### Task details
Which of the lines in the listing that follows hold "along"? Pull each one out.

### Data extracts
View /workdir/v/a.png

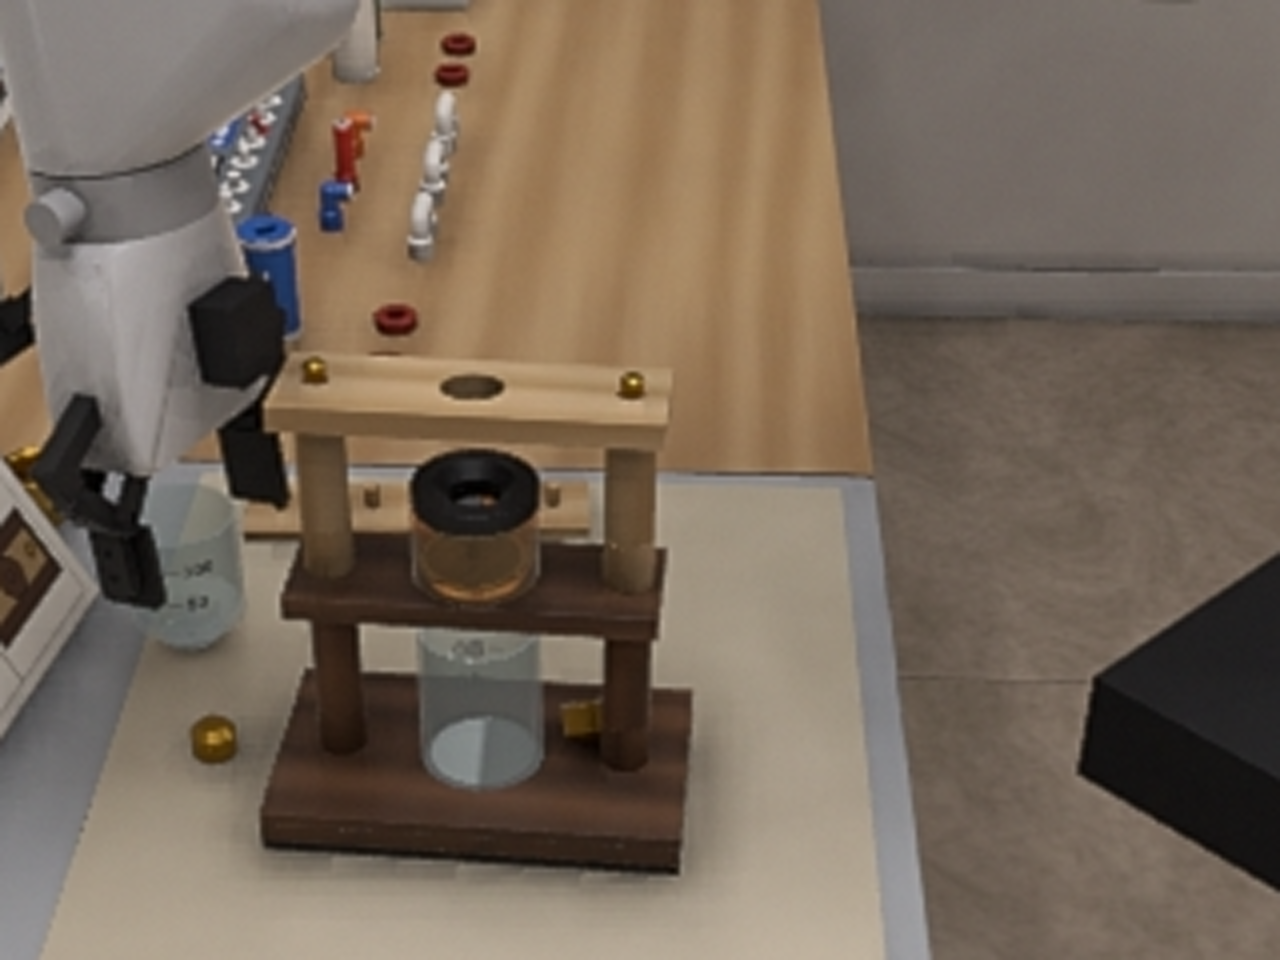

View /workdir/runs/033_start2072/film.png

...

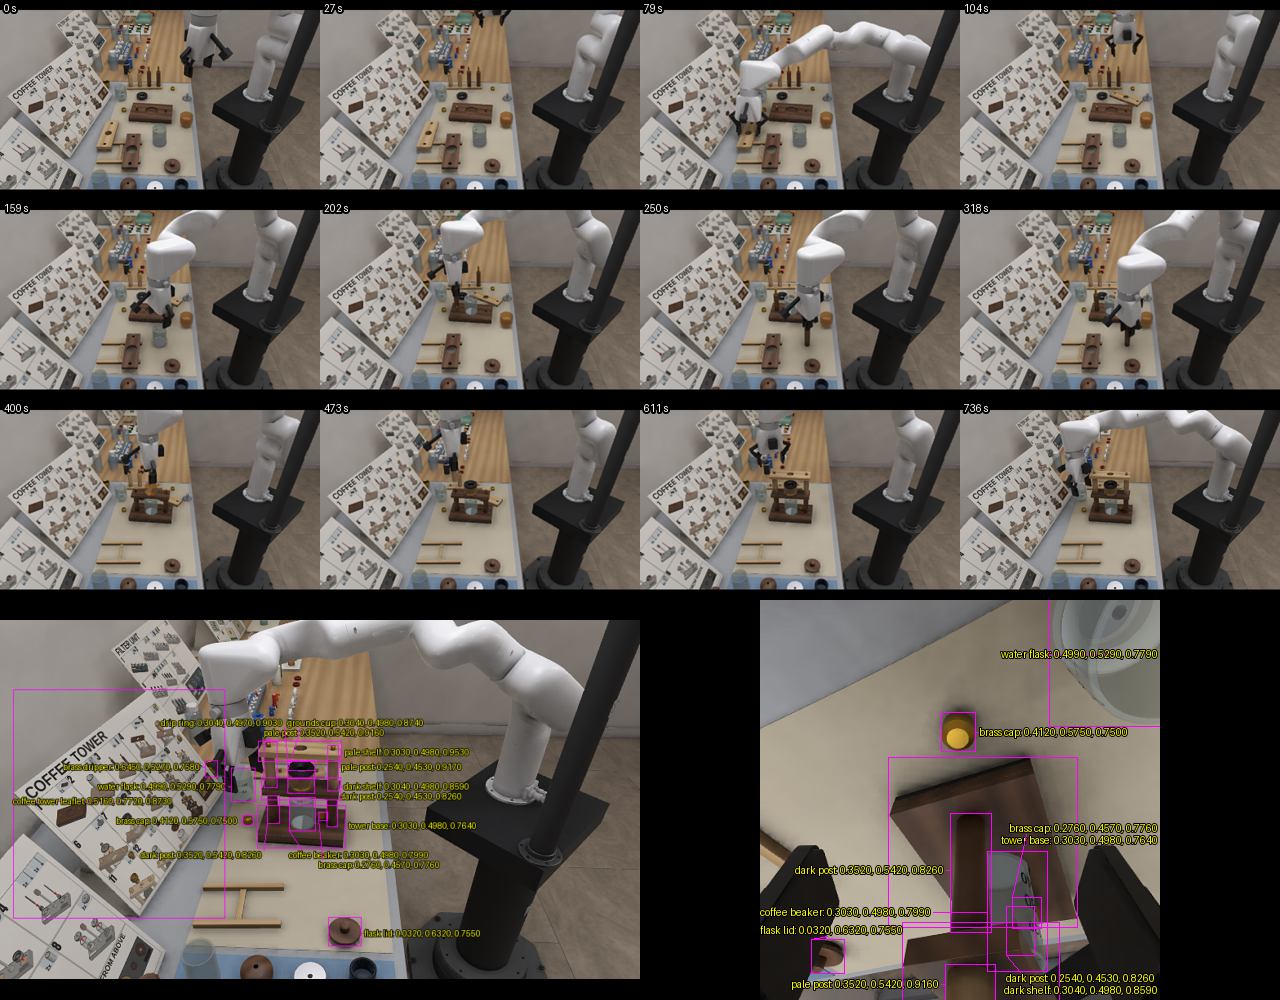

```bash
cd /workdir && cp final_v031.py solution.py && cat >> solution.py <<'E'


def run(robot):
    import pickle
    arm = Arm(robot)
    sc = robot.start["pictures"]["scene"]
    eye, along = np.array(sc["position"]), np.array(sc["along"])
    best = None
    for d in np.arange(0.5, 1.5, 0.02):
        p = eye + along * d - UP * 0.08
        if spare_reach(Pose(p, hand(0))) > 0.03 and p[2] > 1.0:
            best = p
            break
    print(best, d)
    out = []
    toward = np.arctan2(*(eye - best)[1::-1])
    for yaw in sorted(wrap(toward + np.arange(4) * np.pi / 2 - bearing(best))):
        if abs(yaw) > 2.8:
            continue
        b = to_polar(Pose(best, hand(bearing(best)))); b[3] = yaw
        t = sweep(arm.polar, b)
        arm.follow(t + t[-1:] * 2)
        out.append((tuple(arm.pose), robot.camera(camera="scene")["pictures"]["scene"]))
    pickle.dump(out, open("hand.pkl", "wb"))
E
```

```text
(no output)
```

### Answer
    eye, along = np.array(sc["position"]), np.array(sc["along"])
        p = eye + along * d - UP * 0.08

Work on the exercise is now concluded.